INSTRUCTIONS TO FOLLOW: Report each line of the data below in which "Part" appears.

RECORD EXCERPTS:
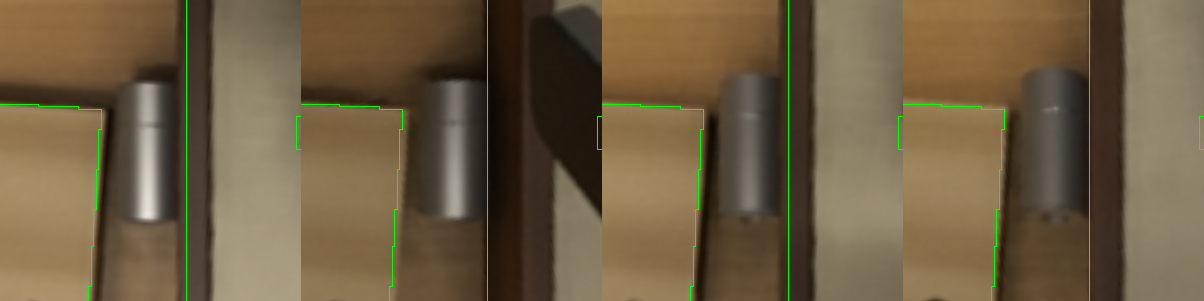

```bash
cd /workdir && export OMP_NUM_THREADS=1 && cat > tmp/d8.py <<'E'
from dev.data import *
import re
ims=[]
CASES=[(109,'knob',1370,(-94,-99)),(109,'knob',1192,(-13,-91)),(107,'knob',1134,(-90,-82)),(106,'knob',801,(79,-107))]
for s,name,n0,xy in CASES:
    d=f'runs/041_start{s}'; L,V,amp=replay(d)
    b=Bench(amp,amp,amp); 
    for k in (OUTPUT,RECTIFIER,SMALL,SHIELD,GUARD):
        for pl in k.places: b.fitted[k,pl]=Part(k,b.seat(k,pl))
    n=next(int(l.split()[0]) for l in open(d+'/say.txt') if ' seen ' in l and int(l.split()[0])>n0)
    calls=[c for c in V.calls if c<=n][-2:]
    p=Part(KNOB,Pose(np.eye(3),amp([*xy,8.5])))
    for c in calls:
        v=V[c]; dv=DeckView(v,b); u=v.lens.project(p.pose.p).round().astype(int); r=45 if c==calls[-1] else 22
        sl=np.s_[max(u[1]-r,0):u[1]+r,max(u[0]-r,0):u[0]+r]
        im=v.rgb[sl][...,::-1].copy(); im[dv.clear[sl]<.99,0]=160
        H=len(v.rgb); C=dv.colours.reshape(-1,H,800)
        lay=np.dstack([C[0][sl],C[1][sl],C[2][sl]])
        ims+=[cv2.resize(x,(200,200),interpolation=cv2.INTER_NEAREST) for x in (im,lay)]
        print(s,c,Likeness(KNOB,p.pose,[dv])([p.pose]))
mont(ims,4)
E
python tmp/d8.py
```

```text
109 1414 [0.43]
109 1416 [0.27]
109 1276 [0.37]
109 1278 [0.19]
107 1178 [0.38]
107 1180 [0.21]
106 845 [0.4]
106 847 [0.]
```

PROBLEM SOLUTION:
        for pl in k.places: b.fitted[k,pl]=Part(k,b.seat(k,pl))
    p=Part(KNOB,Pose(np.eye(3),amp([*xy,8.5])))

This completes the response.